Frente al carrito de Don Pedro había más de 80 personas. Vecinos, niños, mamás con carriolas, estudiantes, repartidores en bicicleta y hasta una reportera local.

—¿Qué es esto? —preguntó el funcionario, ajustándose el cuello.

—Esto es la colonia defendiendo lo que es suyo —dijo una vecina—. Usted quiere quitarnos a Don Pedro para meter otra tienda de franquicia. Pero aquí no queremos eso. Queremos a él.

Don Pedro no dijo nada. Estaba visiblemente conmovido. Nunca pensó que esos pequeños a quienes daba fiado, que los saludos, los buenos días, los vasos de agua, se convirtieran en escudos contra la injusticia.

El funcionario balbuceó algo sobre “revisar el caso” y se retiró sin lograr nada.

Días después, el ayuntamiento anunció que reconsideraría el proyecto. Que se haría una consulta vecinal. Que ningún comerciante sería removido sin consenso.

Don Pedro volvió a vender como siempre. Pero ahora su carrito tenía nuevos letreros hechos por niños: “El corazón del barrio”, “Don Pedro es de todos”, “Aquí no se vende espacio a cambio de silencio”.

Y los clientes aumentaron. No por lástima, sino por respeto.

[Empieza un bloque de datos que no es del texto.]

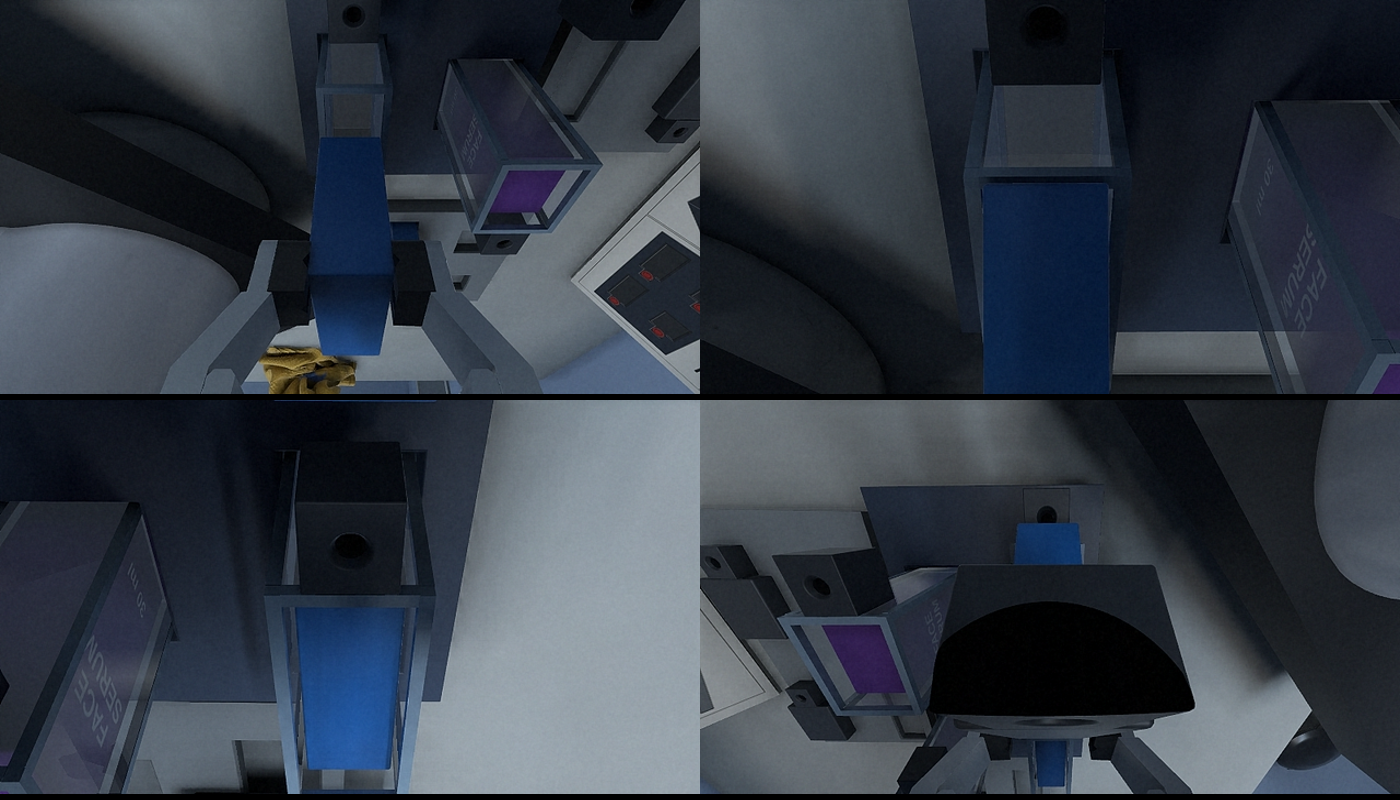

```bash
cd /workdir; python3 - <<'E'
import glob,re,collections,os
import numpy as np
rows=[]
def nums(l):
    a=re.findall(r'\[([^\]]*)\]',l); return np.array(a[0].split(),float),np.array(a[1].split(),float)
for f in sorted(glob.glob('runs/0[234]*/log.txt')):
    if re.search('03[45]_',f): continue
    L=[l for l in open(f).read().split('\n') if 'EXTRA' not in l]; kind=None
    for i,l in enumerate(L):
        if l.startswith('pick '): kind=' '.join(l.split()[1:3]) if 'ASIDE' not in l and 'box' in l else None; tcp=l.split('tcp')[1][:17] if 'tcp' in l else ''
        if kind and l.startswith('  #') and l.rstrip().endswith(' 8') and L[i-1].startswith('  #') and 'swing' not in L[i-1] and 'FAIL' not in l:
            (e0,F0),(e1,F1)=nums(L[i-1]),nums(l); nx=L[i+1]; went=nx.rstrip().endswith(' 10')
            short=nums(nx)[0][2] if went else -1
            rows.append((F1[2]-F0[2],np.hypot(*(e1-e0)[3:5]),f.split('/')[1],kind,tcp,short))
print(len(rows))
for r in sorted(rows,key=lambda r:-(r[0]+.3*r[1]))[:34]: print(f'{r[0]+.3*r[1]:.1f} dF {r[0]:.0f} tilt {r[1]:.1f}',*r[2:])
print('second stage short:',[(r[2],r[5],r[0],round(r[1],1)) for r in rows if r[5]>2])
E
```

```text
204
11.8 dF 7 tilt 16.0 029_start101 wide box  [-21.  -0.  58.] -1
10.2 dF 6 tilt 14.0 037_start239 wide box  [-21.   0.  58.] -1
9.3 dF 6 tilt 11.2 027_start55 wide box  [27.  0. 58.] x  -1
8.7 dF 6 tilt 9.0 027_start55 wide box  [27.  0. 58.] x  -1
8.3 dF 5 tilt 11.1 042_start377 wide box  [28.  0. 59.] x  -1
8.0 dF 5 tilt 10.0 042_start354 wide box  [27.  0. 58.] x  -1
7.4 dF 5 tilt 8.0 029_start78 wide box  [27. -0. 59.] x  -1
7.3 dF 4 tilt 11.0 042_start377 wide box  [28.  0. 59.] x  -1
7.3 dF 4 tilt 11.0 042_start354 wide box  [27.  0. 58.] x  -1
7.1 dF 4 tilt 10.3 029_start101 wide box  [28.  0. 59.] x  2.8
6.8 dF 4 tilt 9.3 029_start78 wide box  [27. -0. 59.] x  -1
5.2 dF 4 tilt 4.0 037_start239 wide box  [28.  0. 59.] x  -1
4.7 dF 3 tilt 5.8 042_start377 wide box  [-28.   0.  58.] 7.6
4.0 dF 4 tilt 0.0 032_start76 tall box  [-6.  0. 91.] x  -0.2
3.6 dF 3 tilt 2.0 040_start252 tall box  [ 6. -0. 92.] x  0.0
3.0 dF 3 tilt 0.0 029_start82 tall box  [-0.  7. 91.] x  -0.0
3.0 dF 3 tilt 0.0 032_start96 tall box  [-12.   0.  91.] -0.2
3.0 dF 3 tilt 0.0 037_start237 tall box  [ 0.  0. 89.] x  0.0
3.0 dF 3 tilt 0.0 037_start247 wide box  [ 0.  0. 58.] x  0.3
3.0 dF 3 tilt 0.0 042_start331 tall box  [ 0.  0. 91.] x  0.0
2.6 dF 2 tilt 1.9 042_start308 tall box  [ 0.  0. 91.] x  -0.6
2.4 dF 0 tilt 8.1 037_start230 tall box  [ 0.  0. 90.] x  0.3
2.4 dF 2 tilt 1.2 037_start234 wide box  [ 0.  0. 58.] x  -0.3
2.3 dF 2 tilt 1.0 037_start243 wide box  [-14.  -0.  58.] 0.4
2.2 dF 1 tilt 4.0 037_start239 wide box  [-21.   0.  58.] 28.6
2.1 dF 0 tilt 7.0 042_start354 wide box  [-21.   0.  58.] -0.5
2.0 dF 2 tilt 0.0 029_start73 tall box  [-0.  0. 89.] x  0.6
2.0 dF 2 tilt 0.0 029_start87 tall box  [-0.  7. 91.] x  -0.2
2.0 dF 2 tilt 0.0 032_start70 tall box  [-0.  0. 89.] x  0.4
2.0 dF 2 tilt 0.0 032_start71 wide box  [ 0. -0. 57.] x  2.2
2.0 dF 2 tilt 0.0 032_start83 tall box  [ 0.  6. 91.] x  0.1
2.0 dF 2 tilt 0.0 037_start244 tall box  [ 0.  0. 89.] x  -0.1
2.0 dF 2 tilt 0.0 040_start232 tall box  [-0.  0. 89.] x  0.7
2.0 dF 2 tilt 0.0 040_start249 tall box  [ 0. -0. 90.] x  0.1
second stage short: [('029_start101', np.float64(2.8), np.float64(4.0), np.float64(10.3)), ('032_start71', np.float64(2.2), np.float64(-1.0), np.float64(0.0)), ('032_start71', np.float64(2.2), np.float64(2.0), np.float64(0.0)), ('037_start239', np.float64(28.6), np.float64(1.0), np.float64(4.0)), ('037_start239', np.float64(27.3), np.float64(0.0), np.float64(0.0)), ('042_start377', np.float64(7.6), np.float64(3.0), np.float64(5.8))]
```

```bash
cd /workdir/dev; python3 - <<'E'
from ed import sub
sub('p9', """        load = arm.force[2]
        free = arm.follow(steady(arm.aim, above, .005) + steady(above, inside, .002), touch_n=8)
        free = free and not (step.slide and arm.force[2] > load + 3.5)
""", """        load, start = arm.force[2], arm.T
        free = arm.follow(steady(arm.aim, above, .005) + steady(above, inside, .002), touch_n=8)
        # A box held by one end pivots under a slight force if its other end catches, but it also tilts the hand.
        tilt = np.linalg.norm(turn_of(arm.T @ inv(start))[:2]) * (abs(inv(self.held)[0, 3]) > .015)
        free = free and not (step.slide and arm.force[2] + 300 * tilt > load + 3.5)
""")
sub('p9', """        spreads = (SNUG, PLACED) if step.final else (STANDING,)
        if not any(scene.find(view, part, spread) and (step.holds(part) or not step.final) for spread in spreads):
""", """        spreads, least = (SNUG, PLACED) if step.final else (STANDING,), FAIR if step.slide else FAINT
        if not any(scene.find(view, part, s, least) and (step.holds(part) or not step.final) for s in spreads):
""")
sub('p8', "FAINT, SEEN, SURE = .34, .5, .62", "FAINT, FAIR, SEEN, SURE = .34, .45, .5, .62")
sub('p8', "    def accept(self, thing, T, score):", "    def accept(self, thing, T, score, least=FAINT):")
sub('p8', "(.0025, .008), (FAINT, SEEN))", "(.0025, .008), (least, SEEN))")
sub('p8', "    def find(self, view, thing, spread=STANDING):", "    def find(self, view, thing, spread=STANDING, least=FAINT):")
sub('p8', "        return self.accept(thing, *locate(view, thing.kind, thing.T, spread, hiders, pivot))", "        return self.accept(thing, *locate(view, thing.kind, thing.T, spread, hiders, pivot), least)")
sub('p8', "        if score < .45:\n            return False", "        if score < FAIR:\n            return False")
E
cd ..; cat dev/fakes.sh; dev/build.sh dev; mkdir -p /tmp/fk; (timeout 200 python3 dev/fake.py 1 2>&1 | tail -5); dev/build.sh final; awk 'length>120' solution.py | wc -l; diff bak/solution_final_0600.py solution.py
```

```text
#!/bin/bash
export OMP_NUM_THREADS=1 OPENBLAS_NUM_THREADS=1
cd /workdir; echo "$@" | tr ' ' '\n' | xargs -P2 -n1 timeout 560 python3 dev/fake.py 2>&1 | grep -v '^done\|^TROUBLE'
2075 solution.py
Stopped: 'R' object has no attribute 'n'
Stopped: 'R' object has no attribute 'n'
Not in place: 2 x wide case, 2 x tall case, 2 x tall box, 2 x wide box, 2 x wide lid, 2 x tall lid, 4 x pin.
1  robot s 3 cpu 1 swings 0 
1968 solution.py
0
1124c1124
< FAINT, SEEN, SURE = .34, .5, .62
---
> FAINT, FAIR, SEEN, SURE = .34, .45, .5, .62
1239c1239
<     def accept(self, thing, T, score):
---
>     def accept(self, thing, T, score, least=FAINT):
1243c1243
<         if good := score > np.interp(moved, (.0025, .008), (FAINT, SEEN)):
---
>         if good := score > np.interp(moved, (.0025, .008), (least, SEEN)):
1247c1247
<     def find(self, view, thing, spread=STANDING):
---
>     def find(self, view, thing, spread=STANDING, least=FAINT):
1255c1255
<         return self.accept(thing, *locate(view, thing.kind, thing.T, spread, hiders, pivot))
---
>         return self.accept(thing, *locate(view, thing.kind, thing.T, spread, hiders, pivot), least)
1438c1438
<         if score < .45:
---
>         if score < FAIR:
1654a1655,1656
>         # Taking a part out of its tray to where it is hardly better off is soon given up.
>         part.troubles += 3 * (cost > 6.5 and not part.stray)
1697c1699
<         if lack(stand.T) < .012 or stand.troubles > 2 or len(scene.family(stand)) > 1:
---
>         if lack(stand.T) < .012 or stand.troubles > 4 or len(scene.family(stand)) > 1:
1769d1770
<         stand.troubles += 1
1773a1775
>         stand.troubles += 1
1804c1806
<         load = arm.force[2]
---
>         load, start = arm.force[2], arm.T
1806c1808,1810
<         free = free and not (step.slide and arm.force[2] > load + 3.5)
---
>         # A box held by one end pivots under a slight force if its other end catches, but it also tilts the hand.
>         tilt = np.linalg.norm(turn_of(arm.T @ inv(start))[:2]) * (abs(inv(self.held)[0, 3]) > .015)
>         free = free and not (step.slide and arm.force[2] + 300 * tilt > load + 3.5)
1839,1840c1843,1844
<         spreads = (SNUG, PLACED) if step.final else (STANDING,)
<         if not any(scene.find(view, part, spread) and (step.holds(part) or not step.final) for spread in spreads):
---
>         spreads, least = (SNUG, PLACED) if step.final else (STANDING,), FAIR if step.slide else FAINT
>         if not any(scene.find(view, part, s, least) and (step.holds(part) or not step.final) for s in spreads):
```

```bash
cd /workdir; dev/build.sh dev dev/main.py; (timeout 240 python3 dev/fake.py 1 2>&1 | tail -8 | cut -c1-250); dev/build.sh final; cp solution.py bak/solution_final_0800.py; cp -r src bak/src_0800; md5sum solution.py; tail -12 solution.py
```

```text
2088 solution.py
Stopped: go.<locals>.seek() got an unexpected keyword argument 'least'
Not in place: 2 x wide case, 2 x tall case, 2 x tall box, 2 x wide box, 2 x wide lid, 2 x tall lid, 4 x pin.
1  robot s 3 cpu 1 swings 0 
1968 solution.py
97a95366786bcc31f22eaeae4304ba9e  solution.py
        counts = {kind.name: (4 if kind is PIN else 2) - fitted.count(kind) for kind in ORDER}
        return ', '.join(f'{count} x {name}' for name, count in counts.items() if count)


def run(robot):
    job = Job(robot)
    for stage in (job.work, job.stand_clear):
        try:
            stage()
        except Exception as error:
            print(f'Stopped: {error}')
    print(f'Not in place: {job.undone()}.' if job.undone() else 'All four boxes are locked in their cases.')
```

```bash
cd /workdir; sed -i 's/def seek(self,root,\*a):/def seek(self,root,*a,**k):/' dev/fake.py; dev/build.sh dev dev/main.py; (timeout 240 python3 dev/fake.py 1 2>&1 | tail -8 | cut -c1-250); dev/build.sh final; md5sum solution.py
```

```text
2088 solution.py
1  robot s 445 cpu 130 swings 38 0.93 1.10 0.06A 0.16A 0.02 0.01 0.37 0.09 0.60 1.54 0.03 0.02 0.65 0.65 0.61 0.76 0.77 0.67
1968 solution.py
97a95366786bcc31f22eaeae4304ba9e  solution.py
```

Leo, con su torta de milanesa en la mano, le dijo un día:

—¿Ve, Don Pedro? La calle es dura, pero no más que la voz de muchos cuando se juntan.

Don Pedro le revolvió el cabello.

—Gracias, campeón. A veces los adultos se olvidan… y los niños les recuerdan lo que es justo.

Aprendizaje:
La corrupción se combate con unión, solidaridad y conciencia desde pequeños.